Divisive inhibition introduces a denominator into forward computation. If the denominator approaches zero, it causes numerical explosion and gradient distortion, presenting a major hurdle for end-to-end training. E-I Prop solves this with three techniques. First, adaptive stabilization: instead of adding a fixed small constant \(\epsilon\), zero divisors are dynamically replaced with the minimum positive value within the same sample to avoid issues with \(\epsilon\) being too small or too large across different scales. Second, straight-through estimator (STE): the replacement is performed in the forward pass, but backpropagation treats it as an identity mapping, allowing gradients to flow through the non-differentiable operation. Third, gradient scaling: the gradient of lateral weights \(\boldsymbol{W}_{EI}^{[l]}\) is multiplied by \(1/d\) to balance updates between the forward and lateral inhibition paths, preventing the inhibitory path from overwhelming the backbone.

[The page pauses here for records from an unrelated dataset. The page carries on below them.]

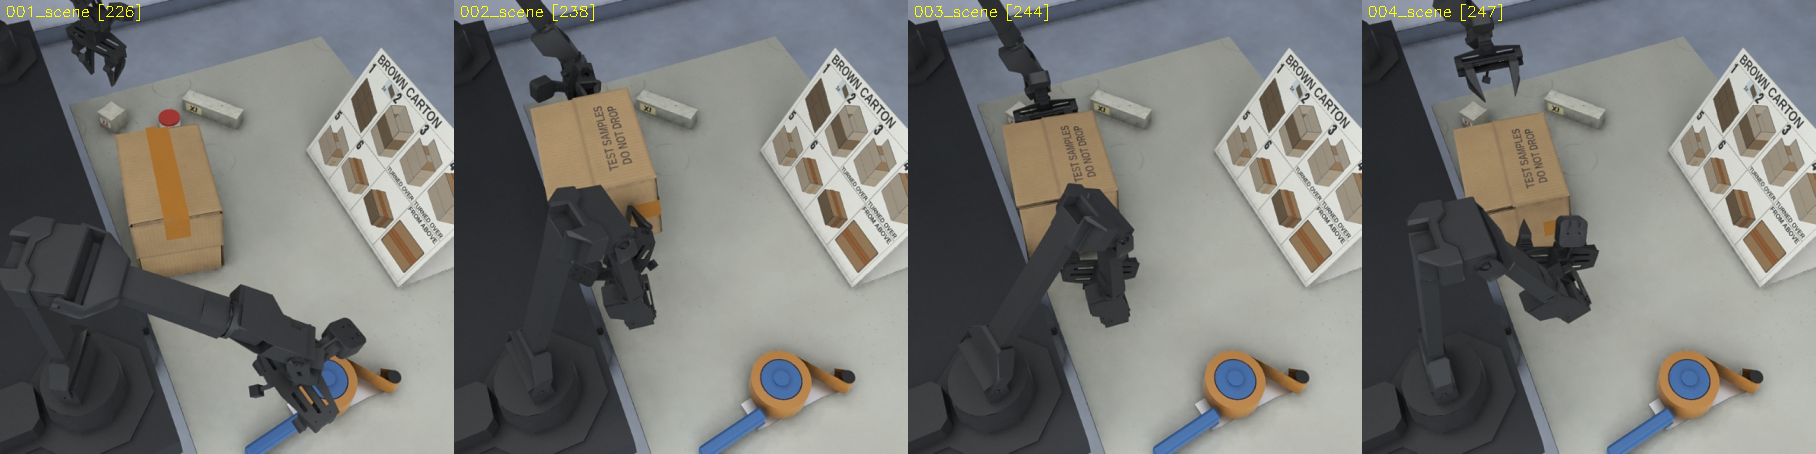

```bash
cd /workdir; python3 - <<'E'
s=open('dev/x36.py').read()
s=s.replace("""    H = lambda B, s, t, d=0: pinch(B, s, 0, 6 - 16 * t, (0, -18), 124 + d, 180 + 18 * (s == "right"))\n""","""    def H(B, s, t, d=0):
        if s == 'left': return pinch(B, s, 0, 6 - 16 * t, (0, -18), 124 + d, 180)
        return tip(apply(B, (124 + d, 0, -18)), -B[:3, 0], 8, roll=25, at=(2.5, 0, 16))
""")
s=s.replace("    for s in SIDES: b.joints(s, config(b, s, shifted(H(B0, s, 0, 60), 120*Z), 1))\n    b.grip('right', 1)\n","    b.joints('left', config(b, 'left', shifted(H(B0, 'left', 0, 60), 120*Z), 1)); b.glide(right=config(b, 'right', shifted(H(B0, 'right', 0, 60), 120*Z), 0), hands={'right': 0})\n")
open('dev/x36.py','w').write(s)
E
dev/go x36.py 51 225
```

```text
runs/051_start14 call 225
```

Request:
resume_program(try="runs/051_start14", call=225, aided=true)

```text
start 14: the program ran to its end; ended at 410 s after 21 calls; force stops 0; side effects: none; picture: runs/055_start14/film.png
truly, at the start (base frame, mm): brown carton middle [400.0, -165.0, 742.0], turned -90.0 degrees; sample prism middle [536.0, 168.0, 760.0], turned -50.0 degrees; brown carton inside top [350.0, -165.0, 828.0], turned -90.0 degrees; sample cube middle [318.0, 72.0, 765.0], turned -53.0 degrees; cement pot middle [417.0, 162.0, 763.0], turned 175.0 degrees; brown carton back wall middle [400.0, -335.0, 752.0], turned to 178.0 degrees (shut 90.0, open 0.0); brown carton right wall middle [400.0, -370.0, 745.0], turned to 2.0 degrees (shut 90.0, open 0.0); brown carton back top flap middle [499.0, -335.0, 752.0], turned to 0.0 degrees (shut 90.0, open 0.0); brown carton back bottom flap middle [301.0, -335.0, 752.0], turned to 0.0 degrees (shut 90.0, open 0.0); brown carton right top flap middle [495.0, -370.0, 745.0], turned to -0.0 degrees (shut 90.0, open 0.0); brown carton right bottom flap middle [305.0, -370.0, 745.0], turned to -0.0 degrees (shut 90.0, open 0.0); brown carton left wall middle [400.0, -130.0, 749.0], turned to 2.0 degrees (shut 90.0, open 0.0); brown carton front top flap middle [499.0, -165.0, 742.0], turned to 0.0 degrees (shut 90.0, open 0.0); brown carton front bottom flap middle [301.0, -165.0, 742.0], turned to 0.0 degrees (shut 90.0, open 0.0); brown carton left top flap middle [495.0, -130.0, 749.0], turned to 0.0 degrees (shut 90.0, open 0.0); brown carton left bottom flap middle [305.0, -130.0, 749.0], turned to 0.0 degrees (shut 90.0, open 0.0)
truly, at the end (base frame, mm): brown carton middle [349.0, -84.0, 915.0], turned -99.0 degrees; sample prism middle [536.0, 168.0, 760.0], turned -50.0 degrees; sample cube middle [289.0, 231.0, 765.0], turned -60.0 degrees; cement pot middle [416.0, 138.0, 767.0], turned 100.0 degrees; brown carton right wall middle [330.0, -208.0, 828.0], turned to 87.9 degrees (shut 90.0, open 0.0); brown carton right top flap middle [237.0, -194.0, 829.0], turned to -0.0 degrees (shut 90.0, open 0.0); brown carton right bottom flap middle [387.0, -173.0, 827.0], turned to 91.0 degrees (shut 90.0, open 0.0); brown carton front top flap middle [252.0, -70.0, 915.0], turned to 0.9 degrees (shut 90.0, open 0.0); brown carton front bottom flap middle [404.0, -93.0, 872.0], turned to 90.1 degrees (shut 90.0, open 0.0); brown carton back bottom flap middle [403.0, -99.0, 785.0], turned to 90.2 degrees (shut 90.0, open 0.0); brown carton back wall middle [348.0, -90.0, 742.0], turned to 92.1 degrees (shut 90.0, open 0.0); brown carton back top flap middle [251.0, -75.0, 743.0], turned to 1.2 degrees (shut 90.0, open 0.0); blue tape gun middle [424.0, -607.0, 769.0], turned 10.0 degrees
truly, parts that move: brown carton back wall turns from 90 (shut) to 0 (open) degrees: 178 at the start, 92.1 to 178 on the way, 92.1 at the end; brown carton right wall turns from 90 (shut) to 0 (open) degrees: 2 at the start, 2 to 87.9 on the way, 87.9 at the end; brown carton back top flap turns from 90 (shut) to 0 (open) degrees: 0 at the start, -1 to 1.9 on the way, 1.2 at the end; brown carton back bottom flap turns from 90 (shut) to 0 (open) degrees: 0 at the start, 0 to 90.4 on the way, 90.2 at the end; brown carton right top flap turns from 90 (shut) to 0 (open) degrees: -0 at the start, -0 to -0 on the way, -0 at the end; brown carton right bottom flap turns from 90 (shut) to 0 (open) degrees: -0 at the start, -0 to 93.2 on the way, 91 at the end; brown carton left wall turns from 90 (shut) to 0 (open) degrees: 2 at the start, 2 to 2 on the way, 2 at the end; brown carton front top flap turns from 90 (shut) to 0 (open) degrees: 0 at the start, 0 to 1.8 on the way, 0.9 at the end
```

Ablations show all three are essential for stability.

Key Experimental Results

Main Results

Dataset Method Architecture E-I BN-free Accuracy (%)
CIFAR-10 Vanilla BN ResNet-18 95.37
CIFAR-10 TEBN ResNet-19 94.70
CIFAR-10 Ours ResNet-18 92.05
CIFAR-10 DANN (ANN) VGG-16 88.54
CIFAR-10 BackEISNN 5-layer CNN 90.93
DVS-Gesture Ours VGG-8 94.86
CIFAR10-DVS Ours VGG-8 77.66

Key Findings

  1. DeepEISNN (ResNet-18) reached 92.05% on CIFAR-10, outperforming all normalization-free baselines.
  2. On neuromorphic datasets (DVS-Gesture, CIFAR10-DVS), it outperformed several methods using BN.
  3. It achieved 50.29% on TinyImageNet, proving scalability to larger datasets.
  4. Every component of E-I Init and E-I Prop is necessary—training collapses if any are removed.

Ablation Study

  • Without E-I Init \(\rightarrow\) Training failure (firing rate collapse).
  • Without adaptive stabilization \(\rightarrow\) Numerical explosion.
  • Without STE \(\rightarrow\) Incorrect gradient direction.
  • Without gradient scaling \(\rightarrow\) Excessive gradients in the inhibitory path.

Highlights & Insights

  1. First successful implementation of normalization-free training in deep SNNs while maintaining competitive performance.
  2. Balance of biological plausibility and engineering performance: The E-I circuit acts as both a regularization technique and a biological model.
  3. Comprehensive theoretical analysis: From exponential distribution derivations to gain control conditions.
  4. Platform for large-scale cortical simulations: Provides a framework for modeling complex neural dynamics.

Limitations & Future Work

  1. A ~3% accuracy gap remains compared to SNNs using BatchNorm.
  2. Whether the fixed 4:1 E-I ratio is optimal has not been explored.
  3. The fast spike approximation for inhibitory neurons (ReLU-like) may be an oversimplification.
  4. Validated only on classification; generative or sequential modeling tasks remain untested.
  • SNN Normalization: BNTT, tdBN, TEBN, TAB — SNN variants of BN.
  • E-I Networks: Cornford et al. (2021) — E-I networks in ANNs.
  • SNN Training: STBP, TEBN — Surrogate gradients and normalization techniques.

Rating

  • Novelty: ⭐⭐⭐⭐ — Innovative use of E-I circuits to replace normalization with biological grounding.
  • Experimental Thoroughness: ⭐⭐⭐⭐ — Validated across multiple datasets and architectures.
  • Writing Quality: ⭐⭐⭐⭐ — Clear derivation from biological principles to engineering implementation.
  • Value: ⭐⭐⭐ — Important foundation for NeuroAI, despite the remaining performance gap.